他看罷,說:“怪不得陛下訓斥了王大人。”

王玡天只道:“該。”

“但是,他們怎麽可能不會預料到這樣的結果?”賀今行長眉緊鎖,片刻後說:“這是怕有人反對開捐,所以拿撫恤來倒逼邊軍支持開捐吧。不然,國庫沒錢,戶部批再多的撫恤金也是一紙空文。”

王玡天撫掌笑道:“小賀大人真是穎悟絕倫。”

賀今行:“王大公子特意來,就是為了告訴我這件事?”

“是啊,我聽說此事之後,第一時間就想到了小賀大人。”王玡天說:“所以你打算怎麽辦?”

賀今行:“我會寫信告知王先生,請他與方大帥一起,再催促戶部進行施壓。”

王玡天的笑容一滯:“你這是什麽意思?”

下一刻,他覆又從容道:“不對,我雖然不知你到底為什麽被停職禁足,但顯而易見的是,你的主張肯定和裴黨不一樣,背道而馳也不無可能。”

賀今行道:“裴黨?王大人這話,是要與自家叔父劃清界限麽?”

“非也。”王玡天拈起面前那只素瓷杯,向他一敬,“我只是認為,裴氏可以,我王氏當然也可以。”接著非常篤定地說:“你不會支持延發撫恤,也不會支持開捐。”

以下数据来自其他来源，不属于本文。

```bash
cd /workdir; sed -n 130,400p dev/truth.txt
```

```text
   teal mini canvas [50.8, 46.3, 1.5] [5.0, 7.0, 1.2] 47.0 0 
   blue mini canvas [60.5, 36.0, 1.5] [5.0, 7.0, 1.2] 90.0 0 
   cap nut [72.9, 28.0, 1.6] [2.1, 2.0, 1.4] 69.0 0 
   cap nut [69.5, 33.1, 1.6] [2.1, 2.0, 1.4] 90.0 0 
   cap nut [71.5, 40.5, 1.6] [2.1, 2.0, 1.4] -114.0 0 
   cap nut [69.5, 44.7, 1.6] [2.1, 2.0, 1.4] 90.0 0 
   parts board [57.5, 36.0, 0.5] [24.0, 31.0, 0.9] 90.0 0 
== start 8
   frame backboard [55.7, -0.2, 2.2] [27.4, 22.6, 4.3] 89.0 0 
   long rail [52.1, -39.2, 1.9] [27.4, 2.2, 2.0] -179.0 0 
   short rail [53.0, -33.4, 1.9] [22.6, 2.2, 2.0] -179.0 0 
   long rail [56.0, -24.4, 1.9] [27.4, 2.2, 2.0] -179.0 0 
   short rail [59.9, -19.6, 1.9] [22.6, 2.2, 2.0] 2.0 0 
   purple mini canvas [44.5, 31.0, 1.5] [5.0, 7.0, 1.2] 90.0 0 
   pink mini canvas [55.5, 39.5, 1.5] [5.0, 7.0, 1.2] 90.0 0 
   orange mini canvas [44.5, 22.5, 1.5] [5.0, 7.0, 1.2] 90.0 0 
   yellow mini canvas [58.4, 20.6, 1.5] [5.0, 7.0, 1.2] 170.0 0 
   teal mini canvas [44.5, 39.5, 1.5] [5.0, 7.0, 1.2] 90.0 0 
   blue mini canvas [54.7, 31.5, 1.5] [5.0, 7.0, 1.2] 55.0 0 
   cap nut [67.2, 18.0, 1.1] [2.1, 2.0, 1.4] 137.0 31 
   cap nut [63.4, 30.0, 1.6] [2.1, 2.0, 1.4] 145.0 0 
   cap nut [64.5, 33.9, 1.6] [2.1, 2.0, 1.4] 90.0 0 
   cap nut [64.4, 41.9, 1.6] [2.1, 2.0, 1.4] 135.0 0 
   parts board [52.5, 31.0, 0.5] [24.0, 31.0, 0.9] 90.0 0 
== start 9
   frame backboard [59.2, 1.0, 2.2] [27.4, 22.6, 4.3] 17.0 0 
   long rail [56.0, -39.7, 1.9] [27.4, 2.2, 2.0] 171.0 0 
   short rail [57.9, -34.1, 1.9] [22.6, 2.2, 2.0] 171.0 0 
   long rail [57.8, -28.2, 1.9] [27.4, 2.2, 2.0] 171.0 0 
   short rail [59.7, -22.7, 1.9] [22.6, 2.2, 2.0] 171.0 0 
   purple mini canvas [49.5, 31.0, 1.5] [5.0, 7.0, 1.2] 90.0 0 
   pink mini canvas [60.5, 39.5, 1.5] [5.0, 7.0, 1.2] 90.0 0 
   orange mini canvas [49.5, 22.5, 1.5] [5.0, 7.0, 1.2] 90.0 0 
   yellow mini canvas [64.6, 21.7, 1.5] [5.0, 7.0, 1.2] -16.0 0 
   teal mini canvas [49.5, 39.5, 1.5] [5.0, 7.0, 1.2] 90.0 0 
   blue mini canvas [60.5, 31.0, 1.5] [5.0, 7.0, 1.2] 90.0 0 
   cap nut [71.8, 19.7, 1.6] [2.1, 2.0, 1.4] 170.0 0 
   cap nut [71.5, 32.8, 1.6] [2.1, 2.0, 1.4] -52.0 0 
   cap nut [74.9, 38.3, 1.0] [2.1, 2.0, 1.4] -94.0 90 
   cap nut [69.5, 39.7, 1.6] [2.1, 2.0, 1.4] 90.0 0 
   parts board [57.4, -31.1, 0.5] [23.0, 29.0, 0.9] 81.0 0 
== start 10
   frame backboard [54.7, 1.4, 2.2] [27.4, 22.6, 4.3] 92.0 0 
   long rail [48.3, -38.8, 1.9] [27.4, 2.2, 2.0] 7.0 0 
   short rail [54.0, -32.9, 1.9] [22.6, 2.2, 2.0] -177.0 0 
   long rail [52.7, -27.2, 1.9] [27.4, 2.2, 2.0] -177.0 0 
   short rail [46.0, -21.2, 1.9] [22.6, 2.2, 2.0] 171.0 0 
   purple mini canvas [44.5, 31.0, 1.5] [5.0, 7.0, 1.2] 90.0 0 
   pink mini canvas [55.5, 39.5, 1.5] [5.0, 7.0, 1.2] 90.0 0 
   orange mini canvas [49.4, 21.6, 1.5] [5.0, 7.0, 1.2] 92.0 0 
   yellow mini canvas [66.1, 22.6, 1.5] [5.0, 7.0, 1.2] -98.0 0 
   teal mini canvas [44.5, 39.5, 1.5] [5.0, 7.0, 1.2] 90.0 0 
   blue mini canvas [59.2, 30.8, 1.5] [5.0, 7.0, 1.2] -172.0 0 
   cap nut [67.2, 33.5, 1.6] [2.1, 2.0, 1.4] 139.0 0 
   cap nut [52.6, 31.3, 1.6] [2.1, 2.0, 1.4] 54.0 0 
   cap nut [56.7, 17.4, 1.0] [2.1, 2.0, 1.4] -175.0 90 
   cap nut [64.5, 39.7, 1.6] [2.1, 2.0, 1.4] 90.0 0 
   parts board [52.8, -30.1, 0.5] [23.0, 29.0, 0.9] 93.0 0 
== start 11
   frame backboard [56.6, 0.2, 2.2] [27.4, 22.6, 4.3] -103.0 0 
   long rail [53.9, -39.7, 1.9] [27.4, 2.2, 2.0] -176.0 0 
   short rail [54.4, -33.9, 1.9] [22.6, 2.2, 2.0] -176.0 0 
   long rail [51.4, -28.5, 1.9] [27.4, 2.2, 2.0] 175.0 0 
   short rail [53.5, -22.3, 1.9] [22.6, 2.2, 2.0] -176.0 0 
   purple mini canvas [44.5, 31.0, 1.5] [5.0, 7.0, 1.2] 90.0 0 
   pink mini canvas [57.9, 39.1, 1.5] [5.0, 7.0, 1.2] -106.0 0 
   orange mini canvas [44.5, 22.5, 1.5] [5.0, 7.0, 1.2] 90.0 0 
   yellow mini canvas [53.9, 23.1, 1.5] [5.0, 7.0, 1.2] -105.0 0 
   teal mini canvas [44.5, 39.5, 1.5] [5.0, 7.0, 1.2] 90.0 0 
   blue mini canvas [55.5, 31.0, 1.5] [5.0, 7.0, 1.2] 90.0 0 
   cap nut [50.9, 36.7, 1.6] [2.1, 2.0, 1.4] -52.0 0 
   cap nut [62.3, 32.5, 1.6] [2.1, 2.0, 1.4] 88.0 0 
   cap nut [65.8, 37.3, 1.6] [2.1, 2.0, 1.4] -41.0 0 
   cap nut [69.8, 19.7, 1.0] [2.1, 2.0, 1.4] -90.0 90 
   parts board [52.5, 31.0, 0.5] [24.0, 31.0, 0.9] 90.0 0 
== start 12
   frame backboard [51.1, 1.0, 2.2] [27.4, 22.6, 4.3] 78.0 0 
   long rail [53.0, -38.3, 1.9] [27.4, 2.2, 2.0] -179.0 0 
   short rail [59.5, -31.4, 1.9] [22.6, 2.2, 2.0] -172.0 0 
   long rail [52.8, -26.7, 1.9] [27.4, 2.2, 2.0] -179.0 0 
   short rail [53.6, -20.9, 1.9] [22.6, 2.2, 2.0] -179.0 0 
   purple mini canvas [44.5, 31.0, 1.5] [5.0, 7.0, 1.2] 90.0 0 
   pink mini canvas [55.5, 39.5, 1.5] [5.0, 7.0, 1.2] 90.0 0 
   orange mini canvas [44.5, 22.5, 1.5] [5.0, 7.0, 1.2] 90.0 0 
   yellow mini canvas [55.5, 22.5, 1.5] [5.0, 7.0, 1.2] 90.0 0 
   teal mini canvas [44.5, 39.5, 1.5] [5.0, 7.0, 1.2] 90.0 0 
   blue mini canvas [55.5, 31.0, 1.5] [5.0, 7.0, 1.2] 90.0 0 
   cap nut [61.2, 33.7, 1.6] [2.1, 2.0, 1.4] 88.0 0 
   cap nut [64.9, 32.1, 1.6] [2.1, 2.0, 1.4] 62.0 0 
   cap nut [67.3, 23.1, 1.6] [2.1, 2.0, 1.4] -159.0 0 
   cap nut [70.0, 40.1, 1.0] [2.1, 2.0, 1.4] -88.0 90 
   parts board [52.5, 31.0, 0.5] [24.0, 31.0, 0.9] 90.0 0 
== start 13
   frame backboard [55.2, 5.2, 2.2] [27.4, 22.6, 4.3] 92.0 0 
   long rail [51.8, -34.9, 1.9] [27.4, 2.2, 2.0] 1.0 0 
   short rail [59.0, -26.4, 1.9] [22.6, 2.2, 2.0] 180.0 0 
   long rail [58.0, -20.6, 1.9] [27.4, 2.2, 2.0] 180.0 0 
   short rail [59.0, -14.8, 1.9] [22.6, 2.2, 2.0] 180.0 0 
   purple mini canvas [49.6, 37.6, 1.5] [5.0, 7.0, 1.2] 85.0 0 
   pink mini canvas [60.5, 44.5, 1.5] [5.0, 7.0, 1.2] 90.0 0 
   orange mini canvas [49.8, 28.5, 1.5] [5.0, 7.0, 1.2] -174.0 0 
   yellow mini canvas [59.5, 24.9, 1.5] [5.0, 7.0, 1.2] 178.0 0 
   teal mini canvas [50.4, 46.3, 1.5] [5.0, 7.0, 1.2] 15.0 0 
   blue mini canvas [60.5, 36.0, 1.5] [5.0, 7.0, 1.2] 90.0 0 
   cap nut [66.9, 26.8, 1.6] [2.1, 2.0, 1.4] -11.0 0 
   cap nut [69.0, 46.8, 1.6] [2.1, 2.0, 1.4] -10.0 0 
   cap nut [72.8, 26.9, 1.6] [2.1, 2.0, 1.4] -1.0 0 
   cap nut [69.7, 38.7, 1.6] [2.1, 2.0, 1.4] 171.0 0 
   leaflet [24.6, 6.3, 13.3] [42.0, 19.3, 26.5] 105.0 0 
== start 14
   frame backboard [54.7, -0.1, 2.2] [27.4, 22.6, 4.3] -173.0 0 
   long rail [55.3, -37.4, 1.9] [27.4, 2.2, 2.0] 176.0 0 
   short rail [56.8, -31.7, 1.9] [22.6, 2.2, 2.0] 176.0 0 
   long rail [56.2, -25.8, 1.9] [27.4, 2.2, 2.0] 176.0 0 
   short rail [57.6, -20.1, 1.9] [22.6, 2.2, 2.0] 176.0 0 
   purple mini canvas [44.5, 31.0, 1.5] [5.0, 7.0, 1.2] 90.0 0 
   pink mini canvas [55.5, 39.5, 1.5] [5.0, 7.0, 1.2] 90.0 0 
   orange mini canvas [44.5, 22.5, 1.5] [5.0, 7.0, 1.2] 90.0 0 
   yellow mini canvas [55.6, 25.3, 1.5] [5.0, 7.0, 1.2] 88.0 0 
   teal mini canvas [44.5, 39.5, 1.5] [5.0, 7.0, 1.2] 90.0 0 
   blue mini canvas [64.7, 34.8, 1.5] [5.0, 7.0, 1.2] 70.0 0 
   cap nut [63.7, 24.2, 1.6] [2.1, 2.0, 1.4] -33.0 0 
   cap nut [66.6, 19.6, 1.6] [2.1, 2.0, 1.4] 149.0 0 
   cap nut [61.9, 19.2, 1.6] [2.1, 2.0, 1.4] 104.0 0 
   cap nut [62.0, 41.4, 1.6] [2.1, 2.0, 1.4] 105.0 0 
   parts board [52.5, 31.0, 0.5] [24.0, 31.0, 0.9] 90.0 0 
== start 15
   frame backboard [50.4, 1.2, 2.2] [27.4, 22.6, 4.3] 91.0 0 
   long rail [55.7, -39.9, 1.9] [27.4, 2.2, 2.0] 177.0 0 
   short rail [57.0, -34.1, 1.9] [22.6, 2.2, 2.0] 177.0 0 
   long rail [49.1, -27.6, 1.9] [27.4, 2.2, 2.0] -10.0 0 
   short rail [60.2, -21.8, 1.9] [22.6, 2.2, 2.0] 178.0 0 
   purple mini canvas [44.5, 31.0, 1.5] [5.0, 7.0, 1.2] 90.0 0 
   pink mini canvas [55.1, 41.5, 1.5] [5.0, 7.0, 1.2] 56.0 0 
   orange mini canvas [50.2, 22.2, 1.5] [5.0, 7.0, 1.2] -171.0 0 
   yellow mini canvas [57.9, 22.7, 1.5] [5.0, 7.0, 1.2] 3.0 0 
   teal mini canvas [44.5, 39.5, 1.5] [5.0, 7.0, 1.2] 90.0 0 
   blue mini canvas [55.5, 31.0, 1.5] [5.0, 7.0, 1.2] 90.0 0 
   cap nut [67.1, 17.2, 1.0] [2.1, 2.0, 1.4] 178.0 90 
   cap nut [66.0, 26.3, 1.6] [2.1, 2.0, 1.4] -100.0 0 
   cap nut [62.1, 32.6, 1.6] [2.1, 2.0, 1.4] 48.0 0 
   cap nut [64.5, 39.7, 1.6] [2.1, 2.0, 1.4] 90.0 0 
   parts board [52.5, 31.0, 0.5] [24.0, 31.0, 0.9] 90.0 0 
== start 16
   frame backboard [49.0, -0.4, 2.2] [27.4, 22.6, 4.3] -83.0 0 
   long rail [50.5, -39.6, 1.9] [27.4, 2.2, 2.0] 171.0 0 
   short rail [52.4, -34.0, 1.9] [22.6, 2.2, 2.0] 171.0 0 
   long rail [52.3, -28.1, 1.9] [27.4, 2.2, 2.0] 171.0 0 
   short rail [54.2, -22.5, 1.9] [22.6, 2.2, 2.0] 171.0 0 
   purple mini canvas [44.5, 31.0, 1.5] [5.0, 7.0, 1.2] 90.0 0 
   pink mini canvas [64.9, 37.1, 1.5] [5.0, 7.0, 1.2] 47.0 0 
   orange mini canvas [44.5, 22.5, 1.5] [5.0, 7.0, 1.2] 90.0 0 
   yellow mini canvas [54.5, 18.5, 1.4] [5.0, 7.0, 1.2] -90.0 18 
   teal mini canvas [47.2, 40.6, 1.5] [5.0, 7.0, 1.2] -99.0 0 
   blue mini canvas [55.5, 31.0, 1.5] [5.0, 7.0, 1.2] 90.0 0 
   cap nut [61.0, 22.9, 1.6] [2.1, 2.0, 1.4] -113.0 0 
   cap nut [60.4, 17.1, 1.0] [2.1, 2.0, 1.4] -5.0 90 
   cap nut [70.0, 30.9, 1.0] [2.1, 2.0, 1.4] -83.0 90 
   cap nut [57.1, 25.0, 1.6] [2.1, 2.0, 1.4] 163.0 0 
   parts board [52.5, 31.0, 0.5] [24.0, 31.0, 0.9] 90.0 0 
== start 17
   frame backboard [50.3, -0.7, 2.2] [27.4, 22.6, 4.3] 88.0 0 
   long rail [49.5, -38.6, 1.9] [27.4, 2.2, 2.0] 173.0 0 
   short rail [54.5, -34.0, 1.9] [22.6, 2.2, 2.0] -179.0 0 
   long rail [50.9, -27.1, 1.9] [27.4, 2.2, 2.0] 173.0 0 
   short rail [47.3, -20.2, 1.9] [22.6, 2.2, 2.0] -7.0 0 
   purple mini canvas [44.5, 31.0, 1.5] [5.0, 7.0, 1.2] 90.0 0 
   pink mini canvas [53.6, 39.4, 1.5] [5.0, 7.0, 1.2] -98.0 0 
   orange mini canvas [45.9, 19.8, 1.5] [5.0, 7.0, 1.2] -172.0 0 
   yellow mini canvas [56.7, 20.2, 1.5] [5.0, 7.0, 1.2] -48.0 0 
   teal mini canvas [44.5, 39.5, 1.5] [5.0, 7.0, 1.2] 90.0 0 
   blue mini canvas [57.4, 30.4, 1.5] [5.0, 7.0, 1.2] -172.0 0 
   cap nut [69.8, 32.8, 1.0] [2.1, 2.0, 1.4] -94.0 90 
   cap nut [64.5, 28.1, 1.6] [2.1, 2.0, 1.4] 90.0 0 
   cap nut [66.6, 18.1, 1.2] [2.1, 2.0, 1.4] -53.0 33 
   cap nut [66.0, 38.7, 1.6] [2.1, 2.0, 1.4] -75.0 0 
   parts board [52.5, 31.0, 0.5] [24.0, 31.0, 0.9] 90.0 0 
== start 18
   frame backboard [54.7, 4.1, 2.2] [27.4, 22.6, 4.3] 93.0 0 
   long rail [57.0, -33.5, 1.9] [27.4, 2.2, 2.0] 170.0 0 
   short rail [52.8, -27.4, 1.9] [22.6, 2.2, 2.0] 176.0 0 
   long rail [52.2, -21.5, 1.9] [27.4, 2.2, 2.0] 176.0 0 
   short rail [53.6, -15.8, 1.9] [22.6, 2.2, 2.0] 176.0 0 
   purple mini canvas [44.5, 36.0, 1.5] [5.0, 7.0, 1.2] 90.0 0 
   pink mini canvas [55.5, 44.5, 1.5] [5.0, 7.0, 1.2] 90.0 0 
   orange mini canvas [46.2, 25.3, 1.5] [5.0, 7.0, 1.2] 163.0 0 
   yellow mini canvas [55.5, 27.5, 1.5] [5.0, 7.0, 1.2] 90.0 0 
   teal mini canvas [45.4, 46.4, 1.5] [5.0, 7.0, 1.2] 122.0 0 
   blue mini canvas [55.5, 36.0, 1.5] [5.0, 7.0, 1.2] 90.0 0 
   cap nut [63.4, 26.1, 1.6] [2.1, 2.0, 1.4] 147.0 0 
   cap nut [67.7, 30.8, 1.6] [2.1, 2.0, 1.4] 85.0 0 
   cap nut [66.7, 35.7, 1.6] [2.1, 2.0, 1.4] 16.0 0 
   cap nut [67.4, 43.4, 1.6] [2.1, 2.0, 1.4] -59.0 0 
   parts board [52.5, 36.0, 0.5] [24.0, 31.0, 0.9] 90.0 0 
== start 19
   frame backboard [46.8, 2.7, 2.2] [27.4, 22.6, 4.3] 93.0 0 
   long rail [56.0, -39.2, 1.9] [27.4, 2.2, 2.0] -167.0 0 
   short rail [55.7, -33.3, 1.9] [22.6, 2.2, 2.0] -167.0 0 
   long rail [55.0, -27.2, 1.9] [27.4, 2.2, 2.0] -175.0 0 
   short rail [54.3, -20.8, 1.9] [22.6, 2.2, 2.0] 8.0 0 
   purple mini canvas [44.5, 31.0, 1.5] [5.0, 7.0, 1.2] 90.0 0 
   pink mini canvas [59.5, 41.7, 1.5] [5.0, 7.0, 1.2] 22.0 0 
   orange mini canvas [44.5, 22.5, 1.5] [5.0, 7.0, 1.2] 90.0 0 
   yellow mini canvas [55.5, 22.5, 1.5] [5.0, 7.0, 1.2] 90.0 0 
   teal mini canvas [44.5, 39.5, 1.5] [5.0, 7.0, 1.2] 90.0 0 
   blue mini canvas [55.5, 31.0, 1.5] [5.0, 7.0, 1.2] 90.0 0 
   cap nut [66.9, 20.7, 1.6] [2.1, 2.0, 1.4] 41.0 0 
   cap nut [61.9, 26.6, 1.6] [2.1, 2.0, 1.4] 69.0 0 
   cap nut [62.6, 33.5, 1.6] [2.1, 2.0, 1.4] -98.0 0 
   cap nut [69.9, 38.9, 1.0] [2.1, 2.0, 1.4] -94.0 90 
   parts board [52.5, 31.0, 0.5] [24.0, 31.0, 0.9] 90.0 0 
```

對方沒有猜錯,賀今行也不隱藏自己的心思,直道:“捐納的口子一開,官身給出去的多了,哪兒是說停就能停下的?有了官身,不止能領朝廷俸祿,還能設法免一族的稅賦。開捐愈多,稅賦愈少,這才是殺雞取卵、竭澤而漁的法子。”

王玡天不否認。

賀今行已然明白他為什麽會來,說:“王大公子又一次借我表明態度,禮尚往來,也該付出一些代價。”

“你這求人幫忙的態度可真糟糕,但誰叫咱們是合作呢。”王玡天撫袖展臂,“小賀大人,請說。”

“接下來的幾天,尤其是廿五的朝會,如果有哪位官員提請開捐一事,請王大人保持沈默,不要當場反對。”